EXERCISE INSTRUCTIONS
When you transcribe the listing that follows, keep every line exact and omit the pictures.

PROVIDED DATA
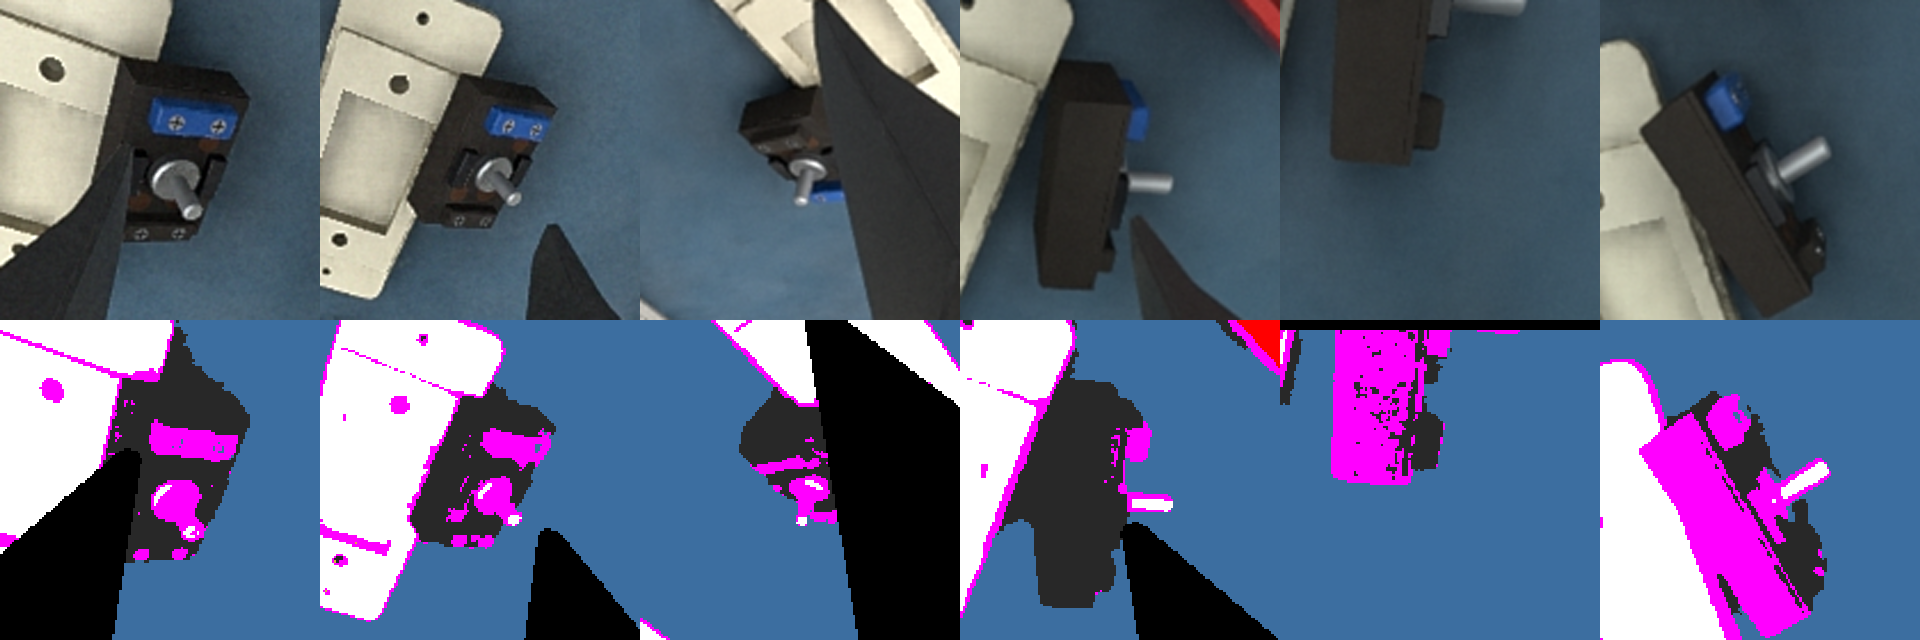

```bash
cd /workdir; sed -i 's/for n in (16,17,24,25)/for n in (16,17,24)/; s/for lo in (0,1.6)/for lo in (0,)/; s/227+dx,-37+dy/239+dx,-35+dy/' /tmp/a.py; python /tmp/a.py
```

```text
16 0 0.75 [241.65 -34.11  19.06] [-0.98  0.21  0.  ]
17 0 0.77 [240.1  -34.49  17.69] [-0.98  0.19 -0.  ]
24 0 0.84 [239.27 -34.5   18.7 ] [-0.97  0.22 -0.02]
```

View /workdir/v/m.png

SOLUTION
```bash
cd /workdir; sed -i 's/for n in (16,17,24,25)/for n in (16,17,24)/; s/for lo in (0,1.6)/for lo in (0,)/; s/227+dx,-37+dy/239+dx,-35+dy/' /tmp/a.py; python /tmp/a.py
```

```text
16 0 0.75 [241.65 -34.11  19.06] [-0.98  0.21  0.  ]
17 0 0.77 [240.1  -34.49  17.69] [-0.98  0.19 -0.  ]
24 0 0.84 [239.27 -34.5   18.7 ] [-0.97  0.22 -0.02]
```

View /workdir/v/m.png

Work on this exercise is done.